TEMPO.CO, Manado - Cerita mendebarkan mengiringi proses persalinan Anoa bernama Denok, yang ada di penangkaran alami Anoa Breeding Center Balai Penelitian dan Pengembangan Lingkungan Hidup dan Kehutanan di Kota Manado, SUlawesi Utara, Selasa, 7 Februari 2017.
Proses persalinan hewan yang masuk kategori populasi kritis ini begitu mendebarkan, karena ternyata kondisi bayi Anoa dalam posisi Distoksia atau dalam istilah manusia sungsang. Hal ini menyebabkan induk Anoa Denok kesulitan untuk melahirkan.

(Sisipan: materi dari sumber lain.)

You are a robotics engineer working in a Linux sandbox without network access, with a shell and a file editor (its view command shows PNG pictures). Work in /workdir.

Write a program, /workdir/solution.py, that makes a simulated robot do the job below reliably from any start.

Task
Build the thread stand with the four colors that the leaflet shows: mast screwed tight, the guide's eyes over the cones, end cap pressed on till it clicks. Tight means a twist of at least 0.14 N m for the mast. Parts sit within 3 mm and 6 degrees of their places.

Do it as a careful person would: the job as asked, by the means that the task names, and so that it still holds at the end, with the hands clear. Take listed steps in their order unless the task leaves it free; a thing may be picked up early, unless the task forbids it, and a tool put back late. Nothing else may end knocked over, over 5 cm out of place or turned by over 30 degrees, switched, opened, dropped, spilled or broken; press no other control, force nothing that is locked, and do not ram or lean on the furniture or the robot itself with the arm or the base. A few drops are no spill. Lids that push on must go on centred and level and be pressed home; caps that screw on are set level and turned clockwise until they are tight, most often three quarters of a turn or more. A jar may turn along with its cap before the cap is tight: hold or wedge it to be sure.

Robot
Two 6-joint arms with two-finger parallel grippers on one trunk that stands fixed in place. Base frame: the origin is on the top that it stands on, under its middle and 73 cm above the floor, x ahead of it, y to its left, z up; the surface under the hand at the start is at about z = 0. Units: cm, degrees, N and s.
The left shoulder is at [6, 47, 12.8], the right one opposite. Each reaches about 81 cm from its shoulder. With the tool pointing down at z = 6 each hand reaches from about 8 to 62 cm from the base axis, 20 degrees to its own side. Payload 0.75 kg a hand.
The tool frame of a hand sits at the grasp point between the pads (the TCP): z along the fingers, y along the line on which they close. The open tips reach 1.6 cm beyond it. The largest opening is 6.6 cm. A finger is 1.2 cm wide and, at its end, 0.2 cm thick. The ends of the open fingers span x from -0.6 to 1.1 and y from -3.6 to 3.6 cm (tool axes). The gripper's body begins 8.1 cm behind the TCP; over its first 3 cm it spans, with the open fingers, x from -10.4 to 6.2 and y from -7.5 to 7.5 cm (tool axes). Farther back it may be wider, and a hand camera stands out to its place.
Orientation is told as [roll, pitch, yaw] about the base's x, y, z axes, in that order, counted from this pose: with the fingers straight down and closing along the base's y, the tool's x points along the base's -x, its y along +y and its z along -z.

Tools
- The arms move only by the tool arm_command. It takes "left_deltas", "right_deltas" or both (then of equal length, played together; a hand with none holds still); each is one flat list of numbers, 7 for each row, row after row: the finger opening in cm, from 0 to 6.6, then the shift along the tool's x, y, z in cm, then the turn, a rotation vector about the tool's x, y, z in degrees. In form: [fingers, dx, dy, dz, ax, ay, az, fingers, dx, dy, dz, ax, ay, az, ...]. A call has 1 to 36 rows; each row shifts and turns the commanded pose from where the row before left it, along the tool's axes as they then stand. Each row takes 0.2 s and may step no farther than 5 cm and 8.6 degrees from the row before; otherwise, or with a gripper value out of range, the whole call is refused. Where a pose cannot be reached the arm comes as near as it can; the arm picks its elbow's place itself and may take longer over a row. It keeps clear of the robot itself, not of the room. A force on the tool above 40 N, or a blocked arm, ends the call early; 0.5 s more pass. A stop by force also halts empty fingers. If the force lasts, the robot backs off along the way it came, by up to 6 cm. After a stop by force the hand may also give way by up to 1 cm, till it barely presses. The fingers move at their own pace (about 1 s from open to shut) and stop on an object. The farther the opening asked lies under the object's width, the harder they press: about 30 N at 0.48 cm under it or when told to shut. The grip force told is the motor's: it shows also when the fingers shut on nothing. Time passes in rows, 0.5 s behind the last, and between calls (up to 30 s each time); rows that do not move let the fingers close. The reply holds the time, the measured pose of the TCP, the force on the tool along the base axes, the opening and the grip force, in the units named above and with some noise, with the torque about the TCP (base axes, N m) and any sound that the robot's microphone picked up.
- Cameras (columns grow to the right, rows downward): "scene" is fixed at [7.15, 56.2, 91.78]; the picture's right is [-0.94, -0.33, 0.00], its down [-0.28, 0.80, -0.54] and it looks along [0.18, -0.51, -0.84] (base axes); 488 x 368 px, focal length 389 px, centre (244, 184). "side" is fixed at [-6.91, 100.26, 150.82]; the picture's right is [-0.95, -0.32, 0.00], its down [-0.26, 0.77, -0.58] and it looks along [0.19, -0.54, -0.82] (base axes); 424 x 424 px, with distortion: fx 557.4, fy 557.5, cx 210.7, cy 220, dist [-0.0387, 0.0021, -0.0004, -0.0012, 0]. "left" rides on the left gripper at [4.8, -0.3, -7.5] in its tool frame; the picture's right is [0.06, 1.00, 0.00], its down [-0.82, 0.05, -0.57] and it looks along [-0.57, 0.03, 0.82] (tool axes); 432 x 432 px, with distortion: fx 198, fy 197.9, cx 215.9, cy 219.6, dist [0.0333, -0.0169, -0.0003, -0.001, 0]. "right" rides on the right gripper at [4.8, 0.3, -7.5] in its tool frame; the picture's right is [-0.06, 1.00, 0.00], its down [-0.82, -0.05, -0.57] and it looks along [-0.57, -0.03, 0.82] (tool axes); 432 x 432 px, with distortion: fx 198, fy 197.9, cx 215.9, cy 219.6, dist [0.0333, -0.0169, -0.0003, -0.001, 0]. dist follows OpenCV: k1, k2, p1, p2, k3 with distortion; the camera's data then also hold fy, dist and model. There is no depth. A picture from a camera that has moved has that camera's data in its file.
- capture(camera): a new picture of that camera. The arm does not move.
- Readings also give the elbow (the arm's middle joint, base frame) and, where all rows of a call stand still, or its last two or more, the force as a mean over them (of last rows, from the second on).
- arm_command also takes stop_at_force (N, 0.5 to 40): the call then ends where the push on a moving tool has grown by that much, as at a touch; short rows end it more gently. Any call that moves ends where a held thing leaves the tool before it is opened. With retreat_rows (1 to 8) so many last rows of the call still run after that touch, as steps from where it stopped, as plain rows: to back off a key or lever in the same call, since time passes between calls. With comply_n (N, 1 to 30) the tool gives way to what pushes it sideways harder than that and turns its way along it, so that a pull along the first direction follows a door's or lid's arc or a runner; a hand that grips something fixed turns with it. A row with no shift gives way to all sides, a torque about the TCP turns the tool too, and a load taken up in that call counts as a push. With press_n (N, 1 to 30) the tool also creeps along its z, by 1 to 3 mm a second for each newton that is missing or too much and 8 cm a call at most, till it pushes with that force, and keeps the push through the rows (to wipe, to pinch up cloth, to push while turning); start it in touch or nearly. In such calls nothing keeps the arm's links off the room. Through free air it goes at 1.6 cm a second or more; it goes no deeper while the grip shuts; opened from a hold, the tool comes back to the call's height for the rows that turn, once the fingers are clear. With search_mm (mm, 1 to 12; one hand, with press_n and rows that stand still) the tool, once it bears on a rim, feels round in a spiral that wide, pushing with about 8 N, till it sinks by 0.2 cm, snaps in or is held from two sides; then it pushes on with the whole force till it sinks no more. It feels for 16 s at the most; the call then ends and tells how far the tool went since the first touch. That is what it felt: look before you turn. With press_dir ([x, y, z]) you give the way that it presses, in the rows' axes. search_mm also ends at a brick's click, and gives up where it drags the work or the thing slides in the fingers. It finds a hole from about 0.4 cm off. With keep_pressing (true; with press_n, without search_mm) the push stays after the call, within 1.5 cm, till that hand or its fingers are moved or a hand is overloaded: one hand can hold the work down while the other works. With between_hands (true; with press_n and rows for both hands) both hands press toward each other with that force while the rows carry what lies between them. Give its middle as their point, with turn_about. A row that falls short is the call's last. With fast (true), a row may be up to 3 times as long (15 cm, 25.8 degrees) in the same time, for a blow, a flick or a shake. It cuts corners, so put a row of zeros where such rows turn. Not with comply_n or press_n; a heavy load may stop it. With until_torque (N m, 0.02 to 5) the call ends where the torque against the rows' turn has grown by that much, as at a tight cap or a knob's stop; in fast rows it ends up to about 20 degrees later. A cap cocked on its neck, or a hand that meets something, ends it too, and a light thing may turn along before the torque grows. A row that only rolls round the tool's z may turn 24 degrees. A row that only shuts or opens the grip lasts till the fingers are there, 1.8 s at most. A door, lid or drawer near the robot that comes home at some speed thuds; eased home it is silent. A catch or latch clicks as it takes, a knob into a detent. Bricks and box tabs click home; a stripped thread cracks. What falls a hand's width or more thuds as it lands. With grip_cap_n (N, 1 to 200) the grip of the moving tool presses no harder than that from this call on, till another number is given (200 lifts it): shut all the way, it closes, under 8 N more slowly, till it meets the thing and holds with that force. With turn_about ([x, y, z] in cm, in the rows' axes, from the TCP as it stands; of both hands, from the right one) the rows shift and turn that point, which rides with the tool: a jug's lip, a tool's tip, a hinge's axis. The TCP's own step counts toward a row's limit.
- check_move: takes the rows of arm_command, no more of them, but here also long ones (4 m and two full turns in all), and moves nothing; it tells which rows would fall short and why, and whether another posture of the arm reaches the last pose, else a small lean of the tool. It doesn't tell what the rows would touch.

"Padahal proses kontraksi sudah terjadi sejak pukul 14.10 Wita. Anoa Denok sendiri baru bisa melahirkan pada pukul 17.20 Wita," tutur Drh Adven TAJ Simamora, dokter Balai saat menggelar konferensi pers terkait kelahiran Anoa ini Rabu 8 Februari 2017.
Menurut Adven, awalnya mereka hanya memantau dan membiarkan secara alami proses persalinan tersebut. Apalagi pada pukul 15.50 Wita, kaki bayi Anoa sudah terlihat keluar. "Tapi setelah beberapa lama ternyata tak kunjung melahirkan," tutur dokter Adven.
Mereka mulai melakukan penanganan dengan melakukan reposisi dan penarikan bayi Anoa yang sungsang tersebut pada pukul 17.16. Empat menit kemudian bayi Anoa lahir.
"Tentunya penanganan ini sesuai dengan SOP agar induk Anoa tidak stres. Selain itu, kami tegaskan tidak ada perlakuan kasar, karena ini juga bisa membuat bayi maupun induk Anoa menjadi tidak nyaman," tutur Adven.
Kelahiran bayi Anoa berjenis kelamin laki-laki ini begitu disambut sukacita. Hal ini begitu tampak dalam pemutaran video proses kelahiran, di mana usai bayi Anoa dibersihkan dari sisa persalinan, tampak dokter Adven menciumi bayi Anoa tersebut berulang-ulang dengan mimik wajah bahagia. Tindakan ini juga diikuti para tenaga balai yang tampak begitu bahagia.
Kepala Balai Penelitian dan Pengembangan Lingkungan Hidup dan Kehutanan Dodi Garnadi sendiri menjelaskan jika kebahagiaan tim, dikarenakan kelahiran alami Anoa ini merupakan pertama yang benar-benar sukses, dimana bayi Anoa lahir dengan selamat dan sehat hingga saat ini.
Anak Anoa yang lahir dengan berat 5,2 kilogram dan panjang 49 sentimeter ini, merupakan kelahiran ketiga, dimana 2 sebelumnya bayi anoa meninggal seusai persalinan.
"Pertama 16 Agustus 2015 meninggal karena tidak ada dokter, kemudian tanggal 23 Juni 2016 meninggal karena ternyata Anoa harus dipindahkan ke kandang besar, agar mereka bisa sesuai habitat mereka," kata Garnadi kembali.
Dengan lahirnya bayi Anoa ini, Balai Penelitian dan Pengembangan Lingkungan Hidup dan Kehutanan telah memiliki 8 Anoa dengan perincian 6 Anoa Betina dan 2 Jantan.